Em termos internacionais, o Brasil se encontra no grupo de países que apenas oscilam entre estar ou não no mapa da fome. Está fora do grupo que realmente importa em tempos de IA: as nações que lideram a transformação tecnológica global — Estados Unidos, Alemanha, Japão, Coreia do Sul, Israel, China.

Se Lula quisesse apresentar algo capaz de afastar para sempre o fantasma da fome, deveria ter celebrado a educação. Mas os números dos estudantes brasileiros no PISA (Programme for International Student Assessment) não permitem, pois, mostram uma realidade incômoda e persistente.

O Brasil participa do exame desde 2000. Houve algum progresso inicial até 2009 — cerca de 20 pontos em Leitura e 16 em Matemática. Mas, desde então, a curva estagnou:

Em Leitura, a média brasileira oscilou entre 407 e 413 pontos por mais de uma década, muito abaixo da média da OCDE (cerca de 490).

Em Matemática, variou entre 377 e 389 pontos — e, em 2022, ficou em 379 pontos, com 73% dos estudantes abaixo do nível básico.

Em Ciências, a estagnação é ainda mais clara: o Brasil permaneceu entre 401 e 404 pontos desde 2006, com 55% dos alunos sem alcançar o nível mínimo e apenas 1% em níveis elevados de proficiência.

Em outras palavras: o Brasil não avança há mais de uma década. Enquanto nossos vizinhos latino-americanos, como Chile e Uruguai, conseguiram melhorar gradualmente, permanecemos presos a um patamar baixo que condena gerações à baixa produtividade.

Sem salto educacional, o país continuará dependente de programas sociais para mitigar fome e desigualdade. A emancipação verdadeira exige aprendizado, não apenas transferência de renda.

No mesmo discurso, Lula destacou outra “conquista”: impedir um golpe de Estado. Disse que “há poucos dias, e pela primeira vez em 525 anos de nossa história, um ex-chefe de Estado foi condenado por atentar contra o Estado Democrático de Direito”.

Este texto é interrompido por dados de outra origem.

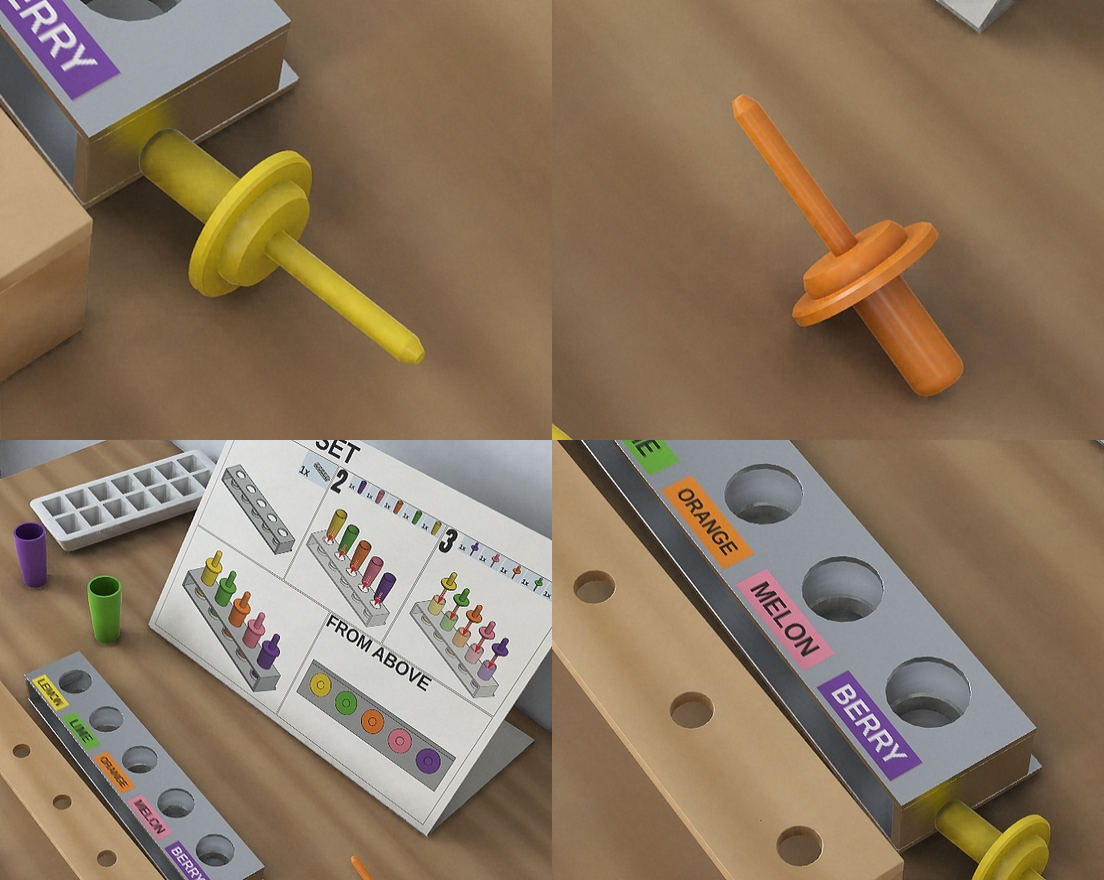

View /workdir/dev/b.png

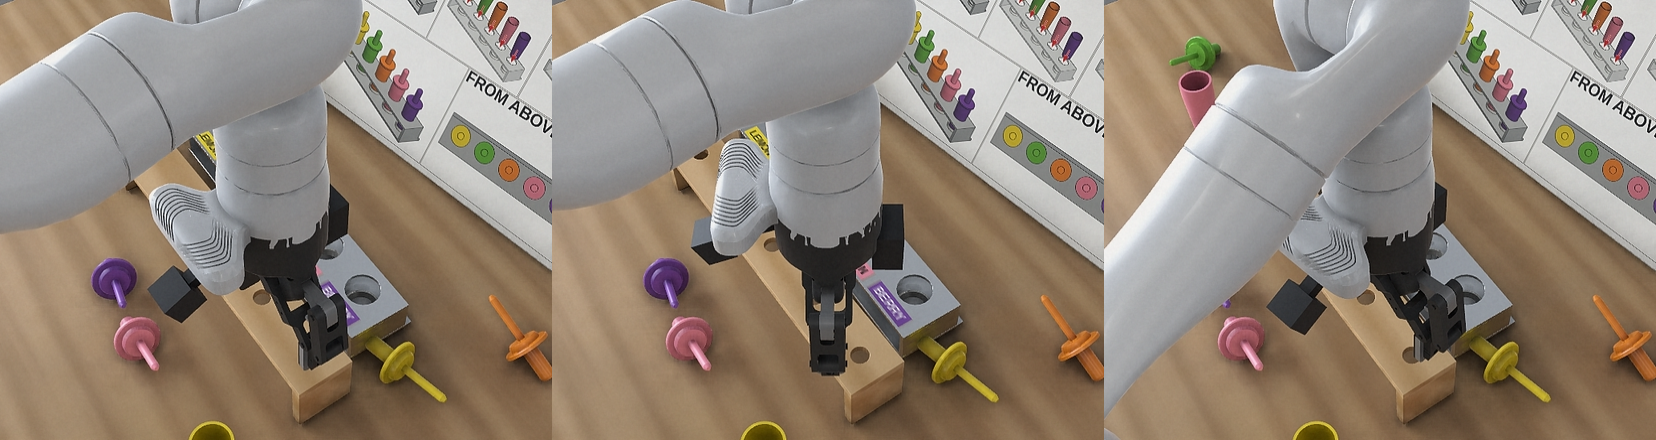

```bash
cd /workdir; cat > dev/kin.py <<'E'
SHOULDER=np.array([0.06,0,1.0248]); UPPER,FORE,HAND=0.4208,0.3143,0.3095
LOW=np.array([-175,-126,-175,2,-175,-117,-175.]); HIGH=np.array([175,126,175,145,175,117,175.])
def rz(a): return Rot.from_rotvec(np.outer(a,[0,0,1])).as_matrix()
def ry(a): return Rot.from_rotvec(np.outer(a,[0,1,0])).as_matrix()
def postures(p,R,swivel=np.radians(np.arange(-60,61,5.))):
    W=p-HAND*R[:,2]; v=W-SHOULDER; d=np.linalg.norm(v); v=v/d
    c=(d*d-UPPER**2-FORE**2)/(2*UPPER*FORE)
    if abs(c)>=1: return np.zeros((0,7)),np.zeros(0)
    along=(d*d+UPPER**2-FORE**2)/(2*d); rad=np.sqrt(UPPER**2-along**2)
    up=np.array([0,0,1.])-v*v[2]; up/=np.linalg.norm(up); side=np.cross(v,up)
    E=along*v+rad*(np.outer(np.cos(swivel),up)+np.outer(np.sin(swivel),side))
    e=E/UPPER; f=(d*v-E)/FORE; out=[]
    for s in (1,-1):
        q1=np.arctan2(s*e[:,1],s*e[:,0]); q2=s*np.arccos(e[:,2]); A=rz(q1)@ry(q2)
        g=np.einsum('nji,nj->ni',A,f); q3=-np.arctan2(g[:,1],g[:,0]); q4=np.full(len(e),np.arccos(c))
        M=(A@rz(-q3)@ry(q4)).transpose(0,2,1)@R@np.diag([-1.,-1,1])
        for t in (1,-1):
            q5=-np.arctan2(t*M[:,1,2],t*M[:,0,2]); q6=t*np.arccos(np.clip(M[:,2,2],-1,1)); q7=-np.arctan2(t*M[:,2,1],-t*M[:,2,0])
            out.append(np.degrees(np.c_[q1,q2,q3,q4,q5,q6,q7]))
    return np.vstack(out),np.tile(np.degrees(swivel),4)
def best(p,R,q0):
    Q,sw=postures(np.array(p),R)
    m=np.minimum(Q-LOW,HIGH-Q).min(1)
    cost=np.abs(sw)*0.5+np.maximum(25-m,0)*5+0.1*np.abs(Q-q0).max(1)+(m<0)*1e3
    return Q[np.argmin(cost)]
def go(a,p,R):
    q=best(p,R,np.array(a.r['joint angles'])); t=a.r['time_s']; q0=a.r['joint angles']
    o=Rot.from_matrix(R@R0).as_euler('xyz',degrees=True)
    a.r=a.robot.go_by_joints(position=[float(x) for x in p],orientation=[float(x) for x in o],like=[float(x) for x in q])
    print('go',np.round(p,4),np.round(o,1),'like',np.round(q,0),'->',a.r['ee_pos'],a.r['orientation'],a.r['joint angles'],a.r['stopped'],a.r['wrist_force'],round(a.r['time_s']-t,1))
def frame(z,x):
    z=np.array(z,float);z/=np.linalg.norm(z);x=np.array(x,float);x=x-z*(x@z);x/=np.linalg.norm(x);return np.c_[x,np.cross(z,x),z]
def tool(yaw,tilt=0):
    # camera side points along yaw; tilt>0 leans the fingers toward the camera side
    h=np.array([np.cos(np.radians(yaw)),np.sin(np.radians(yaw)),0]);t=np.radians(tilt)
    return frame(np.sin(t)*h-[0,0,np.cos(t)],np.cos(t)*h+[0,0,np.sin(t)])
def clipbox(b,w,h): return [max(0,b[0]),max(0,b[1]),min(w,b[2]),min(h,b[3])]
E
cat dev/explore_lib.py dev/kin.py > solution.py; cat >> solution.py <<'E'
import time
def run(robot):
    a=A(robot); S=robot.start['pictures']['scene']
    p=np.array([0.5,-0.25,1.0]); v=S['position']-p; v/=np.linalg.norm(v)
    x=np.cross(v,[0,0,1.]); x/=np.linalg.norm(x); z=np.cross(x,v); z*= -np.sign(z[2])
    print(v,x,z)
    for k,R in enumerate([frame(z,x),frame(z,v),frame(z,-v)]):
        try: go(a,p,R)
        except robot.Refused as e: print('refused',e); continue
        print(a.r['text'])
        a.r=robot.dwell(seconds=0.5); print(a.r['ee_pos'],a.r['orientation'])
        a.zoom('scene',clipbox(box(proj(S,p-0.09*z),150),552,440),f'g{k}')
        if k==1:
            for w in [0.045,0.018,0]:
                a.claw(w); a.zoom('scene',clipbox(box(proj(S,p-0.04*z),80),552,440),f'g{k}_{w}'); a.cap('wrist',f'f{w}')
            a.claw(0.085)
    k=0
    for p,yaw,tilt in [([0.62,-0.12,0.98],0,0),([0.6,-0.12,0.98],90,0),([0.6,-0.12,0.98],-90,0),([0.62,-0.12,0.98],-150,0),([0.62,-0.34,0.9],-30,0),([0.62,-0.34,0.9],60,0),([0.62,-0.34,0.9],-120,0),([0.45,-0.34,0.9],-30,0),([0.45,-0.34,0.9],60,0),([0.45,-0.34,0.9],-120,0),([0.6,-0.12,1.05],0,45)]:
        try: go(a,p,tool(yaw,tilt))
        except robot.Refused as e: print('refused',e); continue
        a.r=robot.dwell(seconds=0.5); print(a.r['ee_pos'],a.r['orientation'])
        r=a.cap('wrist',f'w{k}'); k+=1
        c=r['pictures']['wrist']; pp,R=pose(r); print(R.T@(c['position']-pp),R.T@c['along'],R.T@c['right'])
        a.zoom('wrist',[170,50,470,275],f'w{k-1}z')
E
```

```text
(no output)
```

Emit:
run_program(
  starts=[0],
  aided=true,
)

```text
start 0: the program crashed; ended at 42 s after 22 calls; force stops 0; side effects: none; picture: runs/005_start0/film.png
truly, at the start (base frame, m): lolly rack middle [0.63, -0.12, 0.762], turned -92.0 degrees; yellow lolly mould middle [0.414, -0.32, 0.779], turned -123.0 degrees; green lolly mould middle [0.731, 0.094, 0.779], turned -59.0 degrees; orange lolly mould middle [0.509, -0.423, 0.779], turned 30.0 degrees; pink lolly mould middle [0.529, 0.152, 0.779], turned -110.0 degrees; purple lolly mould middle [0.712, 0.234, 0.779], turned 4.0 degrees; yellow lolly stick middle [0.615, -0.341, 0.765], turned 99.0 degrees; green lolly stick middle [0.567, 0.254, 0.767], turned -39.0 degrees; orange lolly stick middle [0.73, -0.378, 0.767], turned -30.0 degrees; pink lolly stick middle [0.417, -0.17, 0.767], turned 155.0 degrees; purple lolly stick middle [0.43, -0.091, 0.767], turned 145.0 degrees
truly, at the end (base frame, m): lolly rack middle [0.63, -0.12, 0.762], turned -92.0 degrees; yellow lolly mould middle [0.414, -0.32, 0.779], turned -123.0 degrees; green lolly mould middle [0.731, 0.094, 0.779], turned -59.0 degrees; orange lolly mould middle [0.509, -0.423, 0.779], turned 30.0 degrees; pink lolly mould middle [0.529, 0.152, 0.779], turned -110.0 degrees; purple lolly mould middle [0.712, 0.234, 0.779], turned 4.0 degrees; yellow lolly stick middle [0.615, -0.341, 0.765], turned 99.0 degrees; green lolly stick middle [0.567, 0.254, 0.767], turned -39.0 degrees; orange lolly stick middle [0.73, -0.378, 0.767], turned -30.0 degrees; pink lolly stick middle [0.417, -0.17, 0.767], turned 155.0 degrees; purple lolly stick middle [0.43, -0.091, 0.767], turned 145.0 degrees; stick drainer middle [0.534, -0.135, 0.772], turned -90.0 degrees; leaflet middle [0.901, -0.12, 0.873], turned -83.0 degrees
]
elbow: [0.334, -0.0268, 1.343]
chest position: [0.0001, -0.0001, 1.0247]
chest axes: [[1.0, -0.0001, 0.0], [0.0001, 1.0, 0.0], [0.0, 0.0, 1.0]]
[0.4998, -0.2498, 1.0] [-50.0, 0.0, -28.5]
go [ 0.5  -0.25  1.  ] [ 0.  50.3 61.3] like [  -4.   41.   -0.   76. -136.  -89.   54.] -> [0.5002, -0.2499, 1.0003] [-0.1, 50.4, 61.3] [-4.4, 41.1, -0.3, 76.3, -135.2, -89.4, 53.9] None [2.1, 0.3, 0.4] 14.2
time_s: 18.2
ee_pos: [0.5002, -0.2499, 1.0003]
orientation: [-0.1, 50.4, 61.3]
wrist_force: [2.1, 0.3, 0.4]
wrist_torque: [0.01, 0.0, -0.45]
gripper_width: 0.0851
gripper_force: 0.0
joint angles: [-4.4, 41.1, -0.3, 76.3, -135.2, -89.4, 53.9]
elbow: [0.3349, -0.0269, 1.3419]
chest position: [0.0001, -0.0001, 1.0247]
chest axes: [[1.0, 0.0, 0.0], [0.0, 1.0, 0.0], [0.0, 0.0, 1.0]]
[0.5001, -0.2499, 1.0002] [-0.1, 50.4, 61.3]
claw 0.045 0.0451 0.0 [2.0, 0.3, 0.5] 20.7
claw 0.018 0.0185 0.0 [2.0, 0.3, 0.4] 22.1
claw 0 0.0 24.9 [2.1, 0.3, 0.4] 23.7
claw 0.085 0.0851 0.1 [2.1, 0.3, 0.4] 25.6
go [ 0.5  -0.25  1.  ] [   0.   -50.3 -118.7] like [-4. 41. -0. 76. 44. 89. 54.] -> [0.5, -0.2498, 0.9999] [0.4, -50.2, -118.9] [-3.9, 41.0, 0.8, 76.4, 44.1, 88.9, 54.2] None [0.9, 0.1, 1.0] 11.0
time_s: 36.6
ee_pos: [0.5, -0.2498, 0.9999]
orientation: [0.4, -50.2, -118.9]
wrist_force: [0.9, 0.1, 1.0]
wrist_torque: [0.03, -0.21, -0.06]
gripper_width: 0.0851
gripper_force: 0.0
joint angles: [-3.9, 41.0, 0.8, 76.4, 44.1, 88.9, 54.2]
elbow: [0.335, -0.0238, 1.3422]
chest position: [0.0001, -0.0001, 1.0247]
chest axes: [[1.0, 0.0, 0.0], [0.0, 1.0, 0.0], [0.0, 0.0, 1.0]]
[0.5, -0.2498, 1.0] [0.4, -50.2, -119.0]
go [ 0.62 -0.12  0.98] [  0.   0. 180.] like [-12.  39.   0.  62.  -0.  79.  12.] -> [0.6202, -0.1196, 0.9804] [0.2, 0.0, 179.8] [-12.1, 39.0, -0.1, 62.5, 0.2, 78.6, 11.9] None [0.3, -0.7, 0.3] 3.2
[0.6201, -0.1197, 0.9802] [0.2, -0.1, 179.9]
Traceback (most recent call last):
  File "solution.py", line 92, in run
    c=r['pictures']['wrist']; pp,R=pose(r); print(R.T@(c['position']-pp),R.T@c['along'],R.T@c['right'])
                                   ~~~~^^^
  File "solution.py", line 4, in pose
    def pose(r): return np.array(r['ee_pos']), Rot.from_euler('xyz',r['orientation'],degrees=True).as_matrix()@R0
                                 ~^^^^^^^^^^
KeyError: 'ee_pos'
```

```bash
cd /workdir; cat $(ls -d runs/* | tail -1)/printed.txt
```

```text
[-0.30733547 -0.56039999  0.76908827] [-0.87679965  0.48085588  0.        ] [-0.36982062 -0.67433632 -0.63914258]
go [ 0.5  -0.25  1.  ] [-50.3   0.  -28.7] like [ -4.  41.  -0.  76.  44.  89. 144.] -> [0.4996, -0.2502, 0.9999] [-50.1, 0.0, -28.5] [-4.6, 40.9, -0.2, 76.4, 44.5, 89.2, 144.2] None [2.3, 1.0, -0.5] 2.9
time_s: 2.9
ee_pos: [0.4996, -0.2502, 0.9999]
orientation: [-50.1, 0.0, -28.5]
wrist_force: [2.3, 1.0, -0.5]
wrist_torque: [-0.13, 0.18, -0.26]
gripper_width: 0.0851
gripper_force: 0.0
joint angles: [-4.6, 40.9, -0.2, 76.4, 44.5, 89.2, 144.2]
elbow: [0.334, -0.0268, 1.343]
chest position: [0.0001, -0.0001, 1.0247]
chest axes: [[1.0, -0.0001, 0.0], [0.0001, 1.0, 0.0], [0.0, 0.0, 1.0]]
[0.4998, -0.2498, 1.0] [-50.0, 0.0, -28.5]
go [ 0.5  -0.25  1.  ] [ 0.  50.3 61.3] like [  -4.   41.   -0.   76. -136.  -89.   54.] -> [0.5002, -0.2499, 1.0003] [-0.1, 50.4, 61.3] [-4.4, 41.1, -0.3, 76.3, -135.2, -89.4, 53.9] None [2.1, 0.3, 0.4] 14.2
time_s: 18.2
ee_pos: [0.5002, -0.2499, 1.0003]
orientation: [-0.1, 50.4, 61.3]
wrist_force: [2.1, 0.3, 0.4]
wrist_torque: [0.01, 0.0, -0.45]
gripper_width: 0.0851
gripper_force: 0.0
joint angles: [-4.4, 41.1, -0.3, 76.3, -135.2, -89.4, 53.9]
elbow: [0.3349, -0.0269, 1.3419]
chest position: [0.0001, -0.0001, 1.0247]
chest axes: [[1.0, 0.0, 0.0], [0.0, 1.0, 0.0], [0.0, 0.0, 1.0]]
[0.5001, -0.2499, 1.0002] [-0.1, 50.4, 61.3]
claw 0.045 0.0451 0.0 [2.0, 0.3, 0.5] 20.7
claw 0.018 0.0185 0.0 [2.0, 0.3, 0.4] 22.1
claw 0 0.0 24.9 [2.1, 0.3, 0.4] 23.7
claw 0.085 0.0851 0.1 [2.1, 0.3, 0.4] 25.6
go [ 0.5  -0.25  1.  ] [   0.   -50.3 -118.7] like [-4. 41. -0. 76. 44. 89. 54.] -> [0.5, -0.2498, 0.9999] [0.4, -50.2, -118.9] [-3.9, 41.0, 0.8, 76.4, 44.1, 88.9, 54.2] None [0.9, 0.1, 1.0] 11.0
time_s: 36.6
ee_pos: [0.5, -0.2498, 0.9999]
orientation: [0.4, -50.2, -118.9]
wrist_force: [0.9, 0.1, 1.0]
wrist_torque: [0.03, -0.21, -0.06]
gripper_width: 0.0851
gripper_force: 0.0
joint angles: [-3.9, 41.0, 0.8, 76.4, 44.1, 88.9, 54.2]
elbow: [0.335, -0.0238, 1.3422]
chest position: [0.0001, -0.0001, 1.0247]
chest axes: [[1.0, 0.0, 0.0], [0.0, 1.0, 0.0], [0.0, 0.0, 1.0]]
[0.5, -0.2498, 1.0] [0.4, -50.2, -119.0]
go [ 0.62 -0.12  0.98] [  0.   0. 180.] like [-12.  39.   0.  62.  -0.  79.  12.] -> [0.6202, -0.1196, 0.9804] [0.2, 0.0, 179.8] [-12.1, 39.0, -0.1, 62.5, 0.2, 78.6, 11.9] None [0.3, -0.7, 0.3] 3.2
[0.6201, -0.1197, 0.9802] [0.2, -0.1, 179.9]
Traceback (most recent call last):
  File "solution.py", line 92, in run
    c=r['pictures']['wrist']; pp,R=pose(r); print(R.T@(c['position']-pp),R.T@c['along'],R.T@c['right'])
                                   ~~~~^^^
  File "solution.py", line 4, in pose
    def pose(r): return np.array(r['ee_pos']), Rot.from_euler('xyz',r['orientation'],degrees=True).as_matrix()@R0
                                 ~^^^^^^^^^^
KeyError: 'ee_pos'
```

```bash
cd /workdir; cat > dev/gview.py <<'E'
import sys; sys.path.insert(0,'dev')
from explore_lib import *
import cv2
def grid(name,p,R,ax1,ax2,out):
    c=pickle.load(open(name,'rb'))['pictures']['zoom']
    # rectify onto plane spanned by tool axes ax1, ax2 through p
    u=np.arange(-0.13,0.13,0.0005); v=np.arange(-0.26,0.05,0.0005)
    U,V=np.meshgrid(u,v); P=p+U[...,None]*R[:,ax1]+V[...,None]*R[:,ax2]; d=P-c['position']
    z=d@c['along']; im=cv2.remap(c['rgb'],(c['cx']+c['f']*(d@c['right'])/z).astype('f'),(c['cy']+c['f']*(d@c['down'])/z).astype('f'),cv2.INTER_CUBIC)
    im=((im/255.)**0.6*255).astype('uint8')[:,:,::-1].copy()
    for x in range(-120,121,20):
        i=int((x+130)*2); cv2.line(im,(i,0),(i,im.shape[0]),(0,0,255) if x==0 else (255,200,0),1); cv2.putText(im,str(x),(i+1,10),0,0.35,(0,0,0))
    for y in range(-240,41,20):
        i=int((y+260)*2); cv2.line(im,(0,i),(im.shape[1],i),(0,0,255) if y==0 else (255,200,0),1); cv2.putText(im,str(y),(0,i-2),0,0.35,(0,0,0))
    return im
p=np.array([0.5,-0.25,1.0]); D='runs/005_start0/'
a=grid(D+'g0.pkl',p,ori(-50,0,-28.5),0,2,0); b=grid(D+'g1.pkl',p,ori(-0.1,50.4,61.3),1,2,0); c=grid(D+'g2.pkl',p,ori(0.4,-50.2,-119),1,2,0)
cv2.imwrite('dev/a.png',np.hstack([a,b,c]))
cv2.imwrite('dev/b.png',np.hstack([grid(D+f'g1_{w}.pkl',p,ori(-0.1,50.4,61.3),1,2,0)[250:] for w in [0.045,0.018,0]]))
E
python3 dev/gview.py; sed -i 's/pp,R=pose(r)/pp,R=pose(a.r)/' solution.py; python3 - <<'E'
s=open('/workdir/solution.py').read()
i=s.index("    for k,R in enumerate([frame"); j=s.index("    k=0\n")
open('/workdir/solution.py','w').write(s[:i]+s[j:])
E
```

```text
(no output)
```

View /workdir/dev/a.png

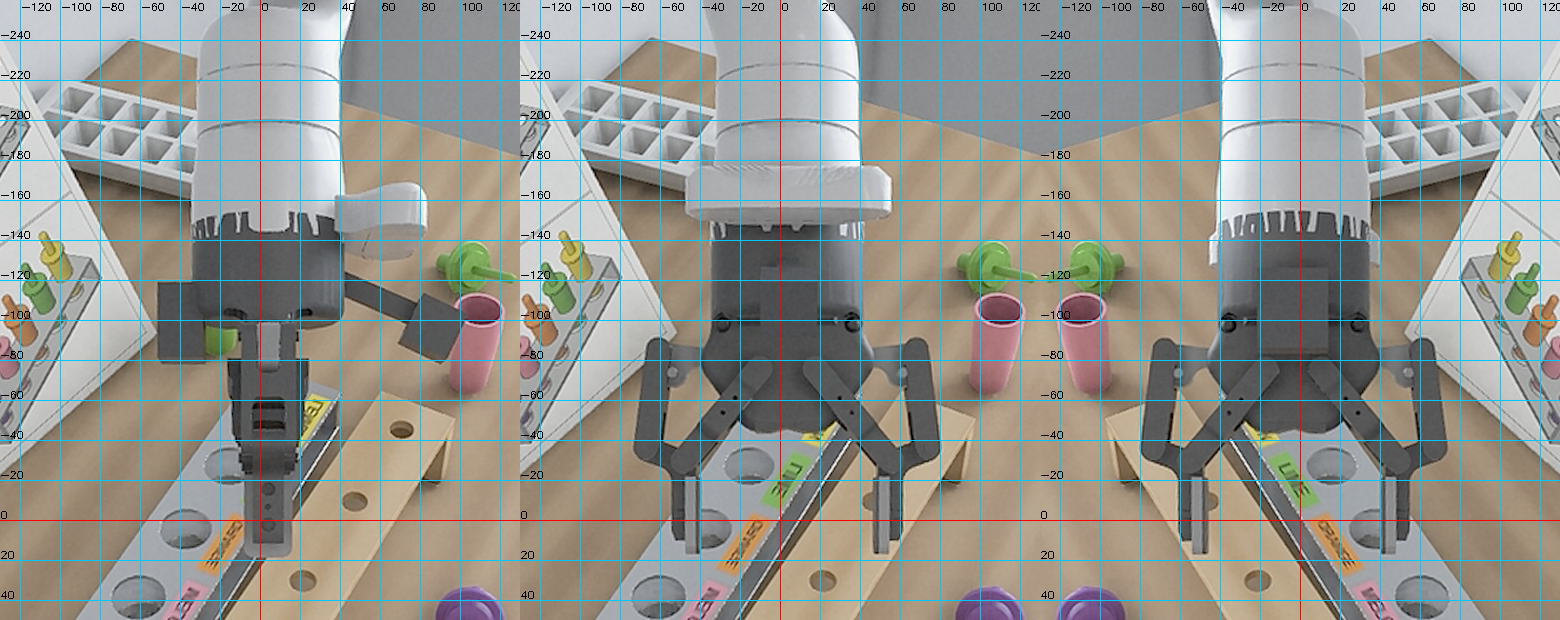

No entanto, o que ele não disse é ainda mais revelador. Desde a redemocratização, em 1985, o Brasil elegeu cinco presidentes. Três foram condenados — dois por corrupção (um deles, o próprio Lula) e um por tentativa de golpe de Estado. Dois sofreram impeachment. Somente, um (Fernando Henrique) nem foi condenado, nem sofreu impeachment. É um legado de instabilidade que não pode ser celebrado, mas que ele preferiu tratar como vitória institucional. É como se estivéssemos de volta aos anos 1960.

O Brasil avança apenas para não retroceder, preso a narrativas populistas de recomposição social que se repetem. Na ONU, enquanto o mundo discute como a IA reconfigura o emprego, a biotecnologia desafia a ética e a ciência molda a geopolítica, Lula mostrou que não está em sintonia com o presente, muito menos com o futuro.

Para uma nação com a potência do Brasil, celebrar, diante do mundo, o mínimo é a mais vexatória forma de fracasso. E deveria envergonhar-nos que, em pleno 2025, o chefe de Estado brasileiro proclame como grande triunfo nacional apenas o fato de o país não passar fome e de manter um regime que se limita a parecer uma democracia.